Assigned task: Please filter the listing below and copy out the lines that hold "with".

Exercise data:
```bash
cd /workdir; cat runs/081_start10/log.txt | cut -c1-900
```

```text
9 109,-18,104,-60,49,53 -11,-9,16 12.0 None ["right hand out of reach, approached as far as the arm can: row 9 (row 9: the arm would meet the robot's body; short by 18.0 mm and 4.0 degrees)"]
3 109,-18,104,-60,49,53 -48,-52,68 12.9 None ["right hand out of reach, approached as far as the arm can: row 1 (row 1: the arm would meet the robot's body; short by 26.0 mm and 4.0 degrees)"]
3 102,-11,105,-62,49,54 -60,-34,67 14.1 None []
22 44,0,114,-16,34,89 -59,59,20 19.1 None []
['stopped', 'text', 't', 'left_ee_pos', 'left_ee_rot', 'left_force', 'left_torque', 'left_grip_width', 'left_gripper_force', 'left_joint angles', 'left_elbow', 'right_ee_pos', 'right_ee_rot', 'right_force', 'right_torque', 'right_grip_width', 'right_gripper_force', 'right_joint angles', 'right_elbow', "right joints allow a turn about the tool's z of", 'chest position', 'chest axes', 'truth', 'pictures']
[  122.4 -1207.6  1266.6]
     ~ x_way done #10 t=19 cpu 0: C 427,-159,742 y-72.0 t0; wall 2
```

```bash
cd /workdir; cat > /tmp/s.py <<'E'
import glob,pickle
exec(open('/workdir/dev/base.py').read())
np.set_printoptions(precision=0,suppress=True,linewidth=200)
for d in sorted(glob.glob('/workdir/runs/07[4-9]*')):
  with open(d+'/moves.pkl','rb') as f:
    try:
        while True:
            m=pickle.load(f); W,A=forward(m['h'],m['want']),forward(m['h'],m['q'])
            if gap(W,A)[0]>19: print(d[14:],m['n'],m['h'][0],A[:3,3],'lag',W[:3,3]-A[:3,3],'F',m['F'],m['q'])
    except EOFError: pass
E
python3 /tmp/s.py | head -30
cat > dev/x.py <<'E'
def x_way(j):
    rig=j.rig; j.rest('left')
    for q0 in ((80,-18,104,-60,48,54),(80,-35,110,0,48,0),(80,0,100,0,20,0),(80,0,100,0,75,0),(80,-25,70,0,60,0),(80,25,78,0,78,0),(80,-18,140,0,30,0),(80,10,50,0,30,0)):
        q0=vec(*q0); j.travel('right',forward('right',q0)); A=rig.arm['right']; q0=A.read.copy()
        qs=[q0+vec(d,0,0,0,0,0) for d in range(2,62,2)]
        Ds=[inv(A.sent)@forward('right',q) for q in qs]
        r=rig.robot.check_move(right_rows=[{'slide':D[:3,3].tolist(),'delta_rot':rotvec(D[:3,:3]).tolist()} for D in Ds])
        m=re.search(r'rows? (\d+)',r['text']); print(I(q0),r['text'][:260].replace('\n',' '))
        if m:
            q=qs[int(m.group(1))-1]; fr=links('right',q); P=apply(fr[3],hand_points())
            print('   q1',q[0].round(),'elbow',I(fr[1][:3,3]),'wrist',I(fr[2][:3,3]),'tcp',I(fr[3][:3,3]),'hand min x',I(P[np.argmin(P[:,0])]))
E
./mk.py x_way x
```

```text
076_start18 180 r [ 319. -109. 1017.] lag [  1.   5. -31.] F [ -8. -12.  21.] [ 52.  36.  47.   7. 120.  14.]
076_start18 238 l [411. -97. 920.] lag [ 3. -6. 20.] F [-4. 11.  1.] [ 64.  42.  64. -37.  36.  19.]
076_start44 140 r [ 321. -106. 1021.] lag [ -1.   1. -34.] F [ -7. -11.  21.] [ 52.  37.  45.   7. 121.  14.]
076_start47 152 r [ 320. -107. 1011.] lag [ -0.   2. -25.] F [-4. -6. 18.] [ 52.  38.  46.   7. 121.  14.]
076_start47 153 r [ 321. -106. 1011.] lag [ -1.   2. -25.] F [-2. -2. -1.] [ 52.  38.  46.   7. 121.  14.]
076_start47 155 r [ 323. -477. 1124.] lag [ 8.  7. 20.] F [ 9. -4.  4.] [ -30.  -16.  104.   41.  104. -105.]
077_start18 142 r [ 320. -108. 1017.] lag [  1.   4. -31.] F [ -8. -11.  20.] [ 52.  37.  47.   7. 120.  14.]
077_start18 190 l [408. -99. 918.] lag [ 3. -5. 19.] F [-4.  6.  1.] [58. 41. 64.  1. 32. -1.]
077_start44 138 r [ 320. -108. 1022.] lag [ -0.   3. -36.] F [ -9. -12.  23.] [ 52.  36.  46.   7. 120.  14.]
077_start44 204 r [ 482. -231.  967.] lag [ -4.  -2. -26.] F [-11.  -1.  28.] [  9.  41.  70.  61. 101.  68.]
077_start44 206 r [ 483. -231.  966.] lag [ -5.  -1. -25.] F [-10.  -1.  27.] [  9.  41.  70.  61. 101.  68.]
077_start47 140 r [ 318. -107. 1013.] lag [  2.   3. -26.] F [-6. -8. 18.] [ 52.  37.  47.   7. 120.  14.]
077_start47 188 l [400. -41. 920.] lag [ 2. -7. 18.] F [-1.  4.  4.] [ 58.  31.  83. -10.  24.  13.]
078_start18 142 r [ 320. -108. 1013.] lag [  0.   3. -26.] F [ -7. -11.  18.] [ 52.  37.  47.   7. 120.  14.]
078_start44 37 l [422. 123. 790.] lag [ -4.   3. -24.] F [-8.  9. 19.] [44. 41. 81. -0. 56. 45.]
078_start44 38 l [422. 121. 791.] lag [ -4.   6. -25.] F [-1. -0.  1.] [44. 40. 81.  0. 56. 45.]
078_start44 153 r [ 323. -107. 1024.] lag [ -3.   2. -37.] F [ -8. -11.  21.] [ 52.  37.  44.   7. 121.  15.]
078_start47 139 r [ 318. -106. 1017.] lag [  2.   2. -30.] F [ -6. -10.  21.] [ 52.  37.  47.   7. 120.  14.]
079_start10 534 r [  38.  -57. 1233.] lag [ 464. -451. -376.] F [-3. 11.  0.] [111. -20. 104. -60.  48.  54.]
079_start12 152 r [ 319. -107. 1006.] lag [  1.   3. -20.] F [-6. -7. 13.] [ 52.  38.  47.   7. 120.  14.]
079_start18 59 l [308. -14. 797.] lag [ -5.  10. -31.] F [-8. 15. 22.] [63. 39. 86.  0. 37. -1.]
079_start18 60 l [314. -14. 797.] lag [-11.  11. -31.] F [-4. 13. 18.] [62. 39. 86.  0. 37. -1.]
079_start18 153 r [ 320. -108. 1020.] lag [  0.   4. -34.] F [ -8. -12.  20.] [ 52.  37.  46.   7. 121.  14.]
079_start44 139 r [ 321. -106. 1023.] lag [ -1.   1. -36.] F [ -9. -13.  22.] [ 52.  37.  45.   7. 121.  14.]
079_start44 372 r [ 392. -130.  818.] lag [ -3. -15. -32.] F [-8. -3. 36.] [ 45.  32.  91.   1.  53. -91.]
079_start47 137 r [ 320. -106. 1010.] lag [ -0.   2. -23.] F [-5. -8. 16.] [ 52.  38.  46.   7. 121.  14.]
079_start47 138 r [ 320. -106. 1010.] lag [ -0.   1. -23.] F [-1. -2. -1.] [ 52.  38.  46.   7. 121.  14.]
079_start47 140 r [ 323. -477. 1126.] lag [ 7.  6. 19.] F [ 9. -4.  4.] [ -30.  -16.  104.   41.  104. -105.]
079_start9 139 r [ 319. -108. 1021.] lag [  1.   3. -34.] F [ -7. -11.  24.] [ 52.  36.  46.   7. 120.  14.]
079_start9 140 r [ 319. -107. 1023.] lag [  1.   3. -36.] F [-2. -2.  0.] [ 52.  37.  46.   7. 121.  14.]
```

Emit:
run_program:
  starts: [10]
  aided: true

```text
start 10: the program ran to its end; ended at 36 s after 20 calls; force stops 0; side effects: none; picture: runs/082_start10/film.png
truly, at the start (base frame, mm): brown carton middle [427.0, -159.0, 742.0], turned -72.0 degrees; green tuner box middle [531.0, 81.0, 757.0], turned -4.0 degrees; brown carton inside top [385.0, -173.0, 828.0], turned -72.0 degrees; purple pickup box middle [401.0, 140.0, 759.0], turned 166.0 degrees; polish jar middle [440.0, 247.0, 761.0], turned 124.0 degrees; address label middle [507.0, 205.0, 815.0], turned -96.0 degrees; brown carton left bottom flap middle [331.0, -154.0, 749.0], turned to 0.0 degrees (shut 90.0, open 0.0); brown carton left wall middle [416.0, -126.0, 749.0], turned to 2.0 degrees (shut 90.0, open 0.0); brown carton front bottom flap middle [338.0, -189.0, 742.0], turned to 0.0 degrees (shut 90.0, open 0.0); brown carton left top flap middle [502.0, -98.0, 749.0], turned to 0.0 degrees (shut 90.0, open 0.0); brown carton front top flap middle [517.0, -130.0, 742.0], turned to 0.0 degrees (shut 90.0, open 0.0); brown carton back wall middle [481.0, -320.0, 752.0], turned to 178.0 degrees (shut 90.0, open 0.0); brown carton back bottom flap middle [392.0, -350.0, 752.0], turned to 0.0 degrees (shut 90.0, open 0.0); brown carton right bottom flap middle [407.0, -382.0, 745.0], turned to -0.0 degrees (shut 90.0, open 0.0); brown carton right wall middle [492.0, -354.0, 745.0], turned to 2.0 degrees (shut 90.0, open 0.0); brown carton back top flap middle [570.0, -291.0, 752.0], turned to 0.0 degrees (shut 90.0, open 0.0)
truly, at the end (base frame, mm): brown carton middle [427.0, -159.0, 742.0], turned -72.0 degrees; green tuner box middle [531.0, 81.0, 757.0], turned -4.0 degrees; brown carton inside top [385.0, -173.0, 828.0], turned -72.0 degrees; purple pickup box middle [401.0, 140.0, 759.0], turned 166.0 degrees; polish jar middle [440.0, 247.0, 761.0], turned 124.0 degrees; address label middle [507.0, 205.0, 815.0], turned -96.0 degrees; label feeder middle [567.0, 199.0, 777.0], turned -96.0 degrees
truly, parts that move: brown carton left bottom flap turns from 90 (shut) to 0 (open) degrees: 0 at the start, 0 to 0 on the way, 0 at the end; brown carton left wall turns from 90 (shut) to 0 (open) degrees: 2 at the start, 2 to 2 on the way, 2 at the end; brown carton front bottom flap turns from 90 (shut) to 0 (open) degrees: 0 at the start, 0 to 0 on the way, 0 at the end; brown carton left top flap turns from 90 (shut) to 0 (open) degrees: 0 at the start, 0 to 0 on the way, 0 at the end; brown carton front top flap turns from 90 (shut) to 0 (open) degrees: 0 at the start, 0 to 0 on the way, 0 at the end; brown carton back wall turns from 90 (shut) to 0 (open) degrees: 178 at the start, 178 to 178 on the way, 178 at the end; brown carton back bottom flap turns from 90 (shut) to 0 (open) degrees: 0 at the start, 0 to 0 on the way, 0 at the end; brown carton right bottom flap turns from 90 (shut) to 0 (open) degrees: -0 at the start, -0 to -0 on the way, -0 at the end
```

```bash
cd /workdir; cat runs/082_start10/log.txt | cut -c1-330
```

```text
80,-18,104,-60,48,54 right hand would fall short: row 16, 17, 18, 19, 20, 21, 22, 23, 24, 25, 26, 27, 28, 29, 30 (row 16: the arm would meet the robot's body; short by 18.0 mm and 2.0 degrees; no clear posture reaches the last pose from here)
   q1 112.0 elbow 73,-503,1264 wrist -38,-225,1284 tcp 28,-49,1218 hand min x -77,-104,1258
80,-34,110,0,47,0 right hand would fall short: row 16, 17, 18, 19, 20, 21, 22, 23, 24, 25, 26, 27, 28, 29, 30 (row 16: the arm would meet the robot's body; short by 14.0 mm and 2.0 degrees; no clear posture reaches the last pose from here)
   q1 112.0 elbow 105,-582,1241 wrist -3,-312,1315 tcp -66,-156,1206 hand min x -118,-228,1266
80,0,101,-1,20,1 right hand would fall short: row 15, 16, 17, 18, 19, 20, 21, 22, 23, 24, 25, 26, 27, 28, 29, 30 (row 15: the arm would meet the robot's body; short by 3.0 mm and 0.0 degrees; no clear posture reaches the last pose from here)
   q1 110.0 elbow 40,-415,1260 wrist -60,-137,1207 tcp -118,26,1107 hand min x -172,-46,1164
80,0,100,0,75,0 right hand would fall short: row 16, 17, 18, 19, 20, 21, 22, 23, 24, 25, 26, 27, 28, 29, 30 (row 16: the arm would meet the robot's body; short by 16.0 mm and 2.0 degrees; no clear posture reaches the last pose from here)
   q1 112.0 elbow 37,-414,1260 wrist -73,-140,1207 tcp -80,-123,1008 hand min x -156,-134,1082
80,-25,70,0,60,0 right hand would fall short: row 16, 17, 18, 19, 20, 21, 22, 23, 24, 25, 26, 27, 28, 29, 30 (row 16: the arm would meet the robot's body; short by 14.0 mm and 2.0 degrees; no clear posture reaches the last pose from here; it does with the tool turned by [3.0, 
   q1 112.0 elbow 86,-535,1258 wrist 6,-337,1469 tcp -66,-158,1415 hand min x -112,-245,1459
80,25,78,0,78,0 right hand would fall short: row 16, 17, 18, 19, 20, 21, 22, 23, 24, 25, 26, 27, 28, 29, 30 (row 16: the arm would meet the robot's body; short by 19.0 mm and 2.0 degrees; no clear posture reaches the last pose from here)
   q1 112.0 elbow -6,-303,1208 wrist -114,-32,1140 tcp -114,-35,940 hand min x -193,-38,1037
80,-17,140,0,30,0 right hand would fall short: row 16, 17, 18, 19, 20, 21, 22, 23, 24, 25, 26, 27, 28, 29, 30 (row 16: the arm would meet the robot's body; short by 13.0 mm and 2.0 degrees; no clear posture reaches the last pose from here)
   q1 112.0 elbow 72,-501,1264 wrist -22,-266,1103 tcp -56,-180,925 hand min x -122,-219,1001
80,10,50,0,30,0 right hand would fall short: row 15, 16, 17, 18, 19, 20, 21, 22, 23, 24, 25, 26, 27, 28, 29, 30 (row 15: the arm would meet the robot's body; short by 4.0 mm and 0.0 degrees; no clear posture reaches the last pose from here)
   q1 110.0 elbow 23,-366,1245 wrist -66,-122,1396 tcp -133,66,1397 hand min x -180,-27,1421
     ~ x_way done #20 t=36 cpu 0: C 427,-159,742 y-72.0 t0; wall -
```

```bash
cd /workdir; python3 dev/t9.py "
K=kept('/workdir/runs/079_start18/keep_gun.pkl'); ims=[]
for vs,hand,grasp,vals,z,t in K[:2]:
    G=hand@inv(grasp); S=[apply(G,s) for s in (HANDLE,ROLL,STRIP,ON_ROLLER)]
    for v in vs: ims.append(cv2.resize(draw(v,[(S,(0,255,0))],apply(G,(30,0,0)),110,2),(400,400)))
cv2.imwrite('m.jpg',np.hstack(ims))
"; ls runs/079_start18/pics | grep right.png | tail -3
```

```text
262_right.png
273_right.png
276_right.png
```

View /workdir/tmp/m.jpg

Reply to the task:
  with open(d+'/moves.pkl','rb') as f:
80,-25,70,0,60,0 right hand would fall short: row 16, 17, 18, 19, 20, 21, 22, 23, 24, 25, 26, 27, 28, 29, 30 (row 16: the arm would meet the robot's body; short by 14.0 mm and 2.0 degrees; no clear posture reaches the last pose from here; it does with the tool turned by [3.0, 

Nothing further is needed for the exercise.